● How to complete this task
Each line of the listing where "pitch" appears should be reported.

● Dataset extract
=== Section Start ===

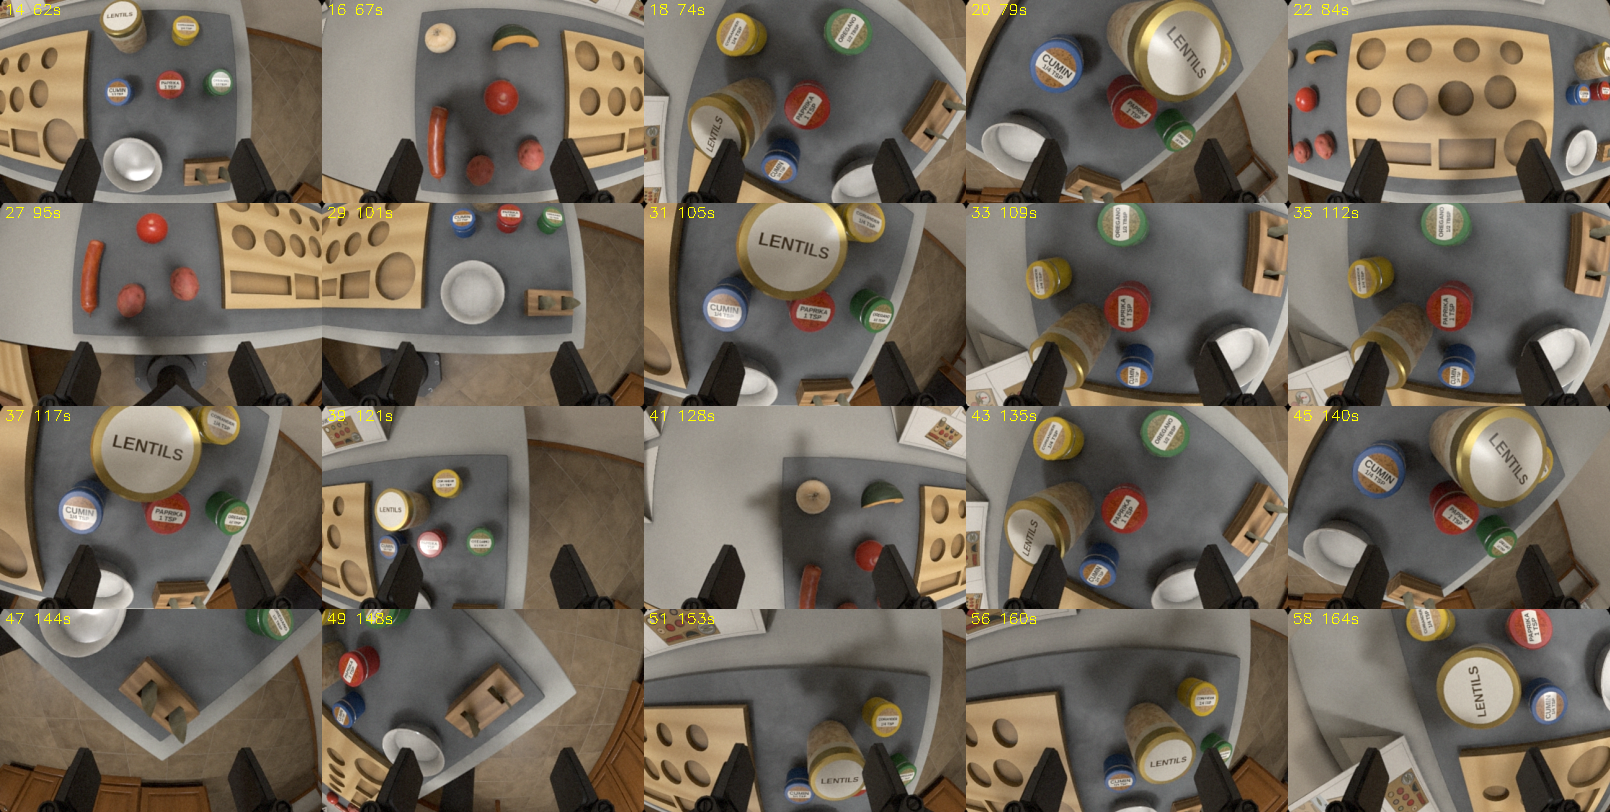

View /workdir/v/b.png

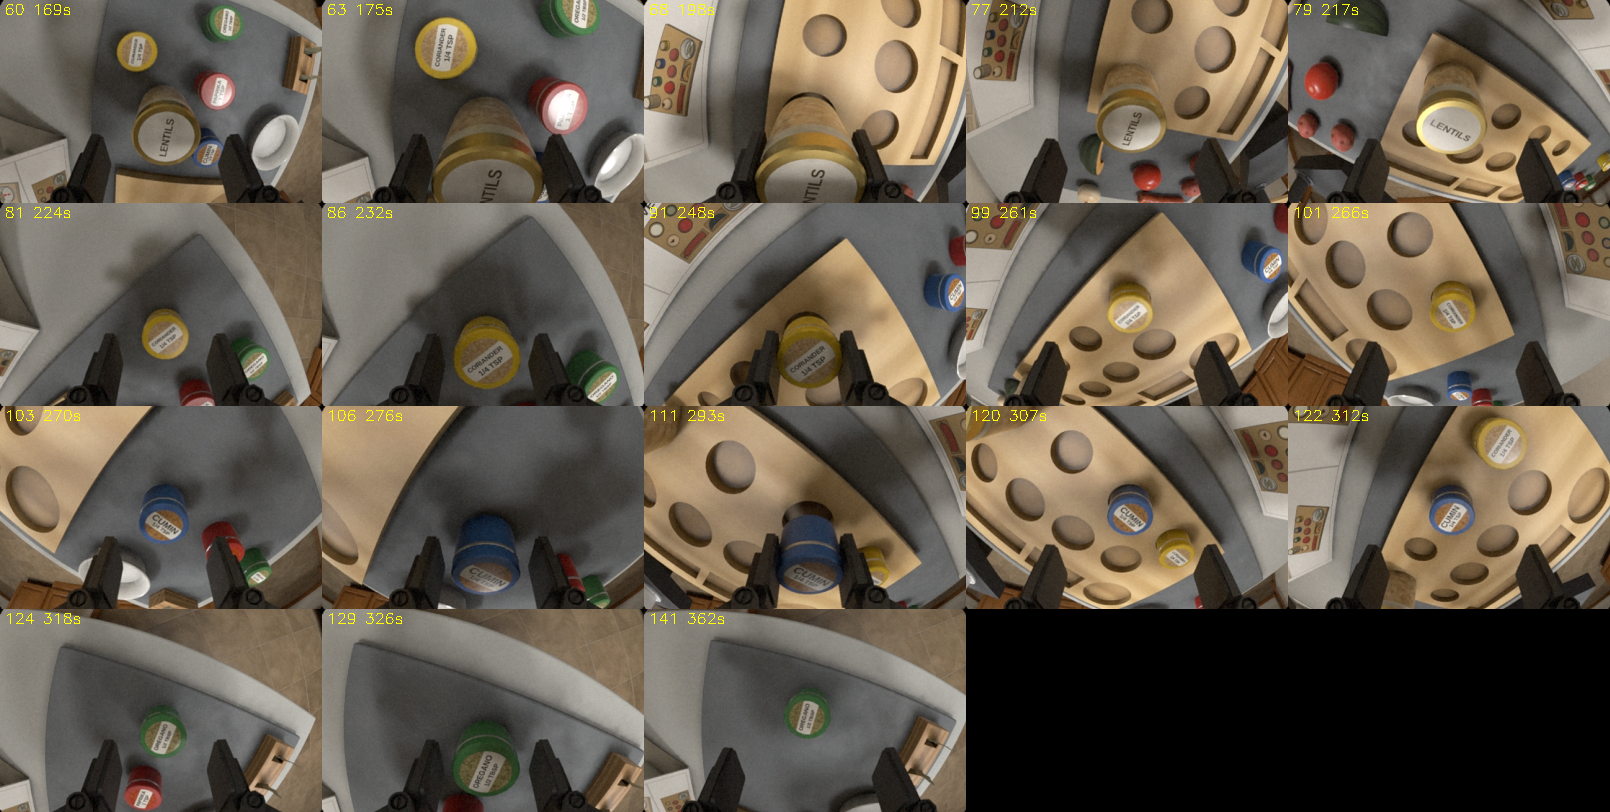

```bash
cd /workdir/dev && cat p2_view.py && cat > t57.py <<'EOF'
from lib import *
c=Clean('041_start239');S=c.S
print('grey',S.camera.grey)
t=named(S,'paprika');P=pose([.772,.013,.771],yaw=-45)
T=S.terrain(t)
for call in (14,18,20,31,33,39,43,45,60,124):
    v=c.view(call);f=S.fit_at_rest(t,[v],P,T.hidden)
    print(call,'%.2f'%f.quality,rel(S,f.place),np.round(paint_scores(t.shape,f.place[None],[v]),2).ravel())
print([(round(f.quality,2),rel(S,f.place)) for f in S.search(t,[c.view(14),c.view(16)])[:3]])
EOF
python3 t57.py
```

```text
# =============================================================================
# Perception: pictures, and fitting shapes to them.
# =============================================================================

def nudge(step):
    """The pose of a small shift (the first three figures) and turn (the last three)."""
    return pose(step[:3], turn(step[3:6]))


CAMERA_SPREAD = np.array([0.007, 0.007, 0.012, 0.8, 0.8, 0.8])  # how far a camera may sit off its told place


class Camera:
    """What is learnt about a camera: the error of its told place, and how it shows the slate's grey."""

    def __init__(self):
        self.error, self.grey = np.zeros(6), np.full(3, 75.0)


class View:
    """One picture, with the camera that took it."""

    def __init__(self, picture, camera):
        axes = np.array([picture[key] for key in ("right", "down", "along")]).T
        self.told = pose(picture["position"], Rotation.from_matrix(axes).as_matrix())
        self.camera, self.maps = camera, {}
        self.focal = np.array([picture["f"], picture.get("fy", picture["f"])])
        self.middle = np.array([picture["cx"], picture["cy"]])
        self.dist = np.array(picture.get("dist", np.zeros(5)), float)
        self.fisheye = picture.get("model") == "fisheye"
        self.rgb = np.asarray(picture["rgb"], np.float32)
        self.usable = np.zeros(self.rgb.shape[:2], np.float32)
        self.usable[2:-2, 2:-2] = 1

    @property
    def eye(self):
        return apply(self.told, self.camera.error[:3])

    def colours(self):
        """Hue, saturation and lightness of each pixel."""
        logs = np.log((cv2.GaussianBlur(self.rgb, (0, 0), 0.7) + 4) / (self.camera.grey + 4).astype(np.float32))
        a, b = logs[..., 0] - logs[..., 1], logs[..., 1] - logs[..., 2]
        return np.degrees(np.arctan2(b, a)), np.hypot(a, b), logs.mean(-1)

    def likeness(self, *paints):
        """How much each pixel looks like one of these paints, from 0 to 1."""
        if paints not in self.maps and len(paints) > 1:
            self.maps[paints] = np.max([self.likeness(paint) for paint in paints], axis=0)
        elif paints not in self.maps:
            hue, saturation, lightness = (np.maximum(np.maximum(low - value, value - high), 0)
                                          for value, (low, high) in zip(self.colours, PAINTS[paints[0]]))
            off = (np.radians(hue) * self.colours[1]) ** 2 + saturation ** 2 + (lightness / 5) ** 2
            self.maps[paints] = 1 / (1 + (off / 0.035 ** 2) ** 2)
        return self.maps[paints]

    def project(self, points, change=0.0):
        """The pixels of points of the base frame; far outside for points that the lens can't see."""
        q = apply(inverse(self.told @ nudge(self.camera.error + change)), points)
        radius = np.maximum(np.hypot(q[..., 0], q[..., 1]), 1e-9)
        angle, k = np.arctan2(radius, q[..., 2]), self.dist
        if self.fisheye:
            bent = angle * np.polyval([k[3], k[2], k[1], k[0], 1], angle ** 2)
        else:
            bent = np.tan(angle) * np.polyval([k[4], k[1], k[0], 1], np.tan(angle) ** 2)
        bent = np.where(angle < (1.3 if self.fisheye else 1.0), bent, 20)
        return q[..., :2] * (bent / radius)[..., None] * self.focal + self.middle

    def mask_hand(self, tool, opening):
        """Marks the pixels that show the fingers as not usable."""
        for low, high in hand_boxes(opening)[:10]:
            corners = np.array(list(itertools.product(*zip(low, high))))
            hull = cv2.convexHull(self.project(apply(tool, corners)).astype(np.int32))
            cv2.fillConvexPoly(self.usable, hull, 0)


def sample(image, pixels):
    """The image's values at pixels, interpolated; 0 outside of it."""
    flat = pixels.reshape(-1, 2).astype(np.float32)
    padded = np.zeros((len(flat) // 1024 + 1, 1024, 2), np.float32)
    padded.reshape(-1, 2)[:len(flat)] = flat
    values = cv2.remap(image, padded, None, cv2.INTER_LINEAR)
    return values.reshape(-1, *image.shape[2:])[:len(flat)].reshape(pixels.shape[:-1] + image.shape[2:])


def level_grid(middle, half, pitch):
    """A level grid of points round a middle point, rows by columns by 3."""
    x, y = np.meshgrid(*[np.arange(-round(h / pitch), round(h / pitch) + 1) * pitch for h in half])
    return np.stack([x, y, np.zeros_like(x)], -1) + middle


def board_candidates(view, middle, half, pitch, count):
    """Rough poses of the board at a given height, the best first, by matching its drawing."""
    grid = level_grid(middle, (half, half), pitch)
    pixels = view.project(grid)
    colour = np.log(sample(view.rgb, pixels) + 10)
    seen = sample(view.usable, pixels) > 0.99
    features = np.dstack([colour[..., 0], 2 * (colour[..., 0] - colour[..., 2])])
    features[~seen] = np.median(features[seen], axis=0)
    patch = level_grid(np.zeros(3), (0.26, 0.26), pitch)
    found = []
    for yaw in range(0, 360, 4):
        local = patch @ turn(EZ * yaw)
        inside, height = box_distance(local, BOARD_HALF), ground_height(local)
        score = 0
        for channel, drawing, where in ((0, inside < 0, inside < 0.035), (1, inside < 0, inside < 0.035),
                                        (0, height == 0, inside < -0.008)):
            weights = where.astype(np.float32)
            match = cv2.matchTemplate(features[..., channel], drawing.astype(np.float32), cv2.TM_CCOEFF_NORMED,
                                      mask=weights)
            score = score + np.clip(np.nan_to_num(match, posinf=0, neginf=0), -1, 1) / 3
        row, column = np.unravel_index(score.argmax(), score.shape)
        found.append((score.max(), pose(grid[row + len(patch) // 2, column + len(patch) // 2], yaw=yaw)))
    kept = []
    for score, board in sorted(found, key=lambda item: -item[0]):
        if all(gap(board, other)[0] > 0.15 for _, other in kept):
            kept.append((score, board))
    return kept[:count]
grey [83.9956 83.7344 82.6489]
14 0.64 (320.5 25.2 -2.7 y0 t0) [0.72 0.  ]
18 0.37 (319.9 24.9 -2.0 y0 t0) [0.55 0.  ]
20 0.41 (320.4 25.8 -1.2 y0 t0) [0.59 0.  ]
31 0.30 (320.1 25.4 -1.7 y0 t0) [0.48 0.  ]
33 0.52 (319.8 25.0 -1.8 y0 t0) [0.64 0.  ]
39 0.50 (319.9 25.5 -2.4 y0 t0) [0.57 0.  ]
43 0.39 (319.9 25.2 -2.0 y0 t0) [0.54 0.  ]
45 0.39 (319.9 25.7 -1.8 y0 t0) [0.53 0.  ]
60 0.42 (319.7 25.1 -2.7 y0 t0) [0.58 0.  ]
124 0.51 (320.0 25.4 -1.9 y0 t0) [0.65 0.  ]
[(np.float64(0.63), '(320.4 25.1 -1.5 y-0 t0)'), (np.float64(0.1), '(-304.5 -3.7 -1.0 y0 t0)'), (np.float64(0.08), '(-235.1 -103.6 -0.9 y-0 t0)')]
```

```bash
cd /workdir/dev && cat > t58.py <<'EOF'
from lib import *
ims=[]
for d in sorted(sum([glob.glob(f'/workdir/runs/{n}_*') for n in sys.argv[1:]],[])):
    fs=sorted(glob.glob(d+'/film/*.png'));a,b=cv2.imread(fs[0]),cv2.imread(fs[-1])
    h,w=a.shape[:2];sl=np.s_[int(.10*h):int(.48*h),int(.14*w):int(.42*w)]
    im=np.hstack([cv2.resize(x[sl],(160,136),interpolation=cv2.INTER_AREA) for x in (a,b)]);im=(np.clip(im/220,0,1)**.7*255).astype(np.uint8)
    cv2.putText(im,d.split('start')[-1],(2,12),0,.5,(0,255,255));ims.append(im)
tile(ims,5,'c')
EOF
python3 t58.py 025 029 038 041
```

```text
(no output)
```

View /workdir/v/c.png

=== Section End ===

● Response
def level_grid(middle, half, pitch):
    x, y = np.meshgrid(*[np.arange(-round(h / pitch), round(h / pitch) + 1) * pitch for h in half])
def board_candidates(view, middle, half, pitch, count):
    grid = level_grid(middle, (half, half), pitch)
    patch = level_grid(np.zeros(3), (0.26, 0.26), pitch)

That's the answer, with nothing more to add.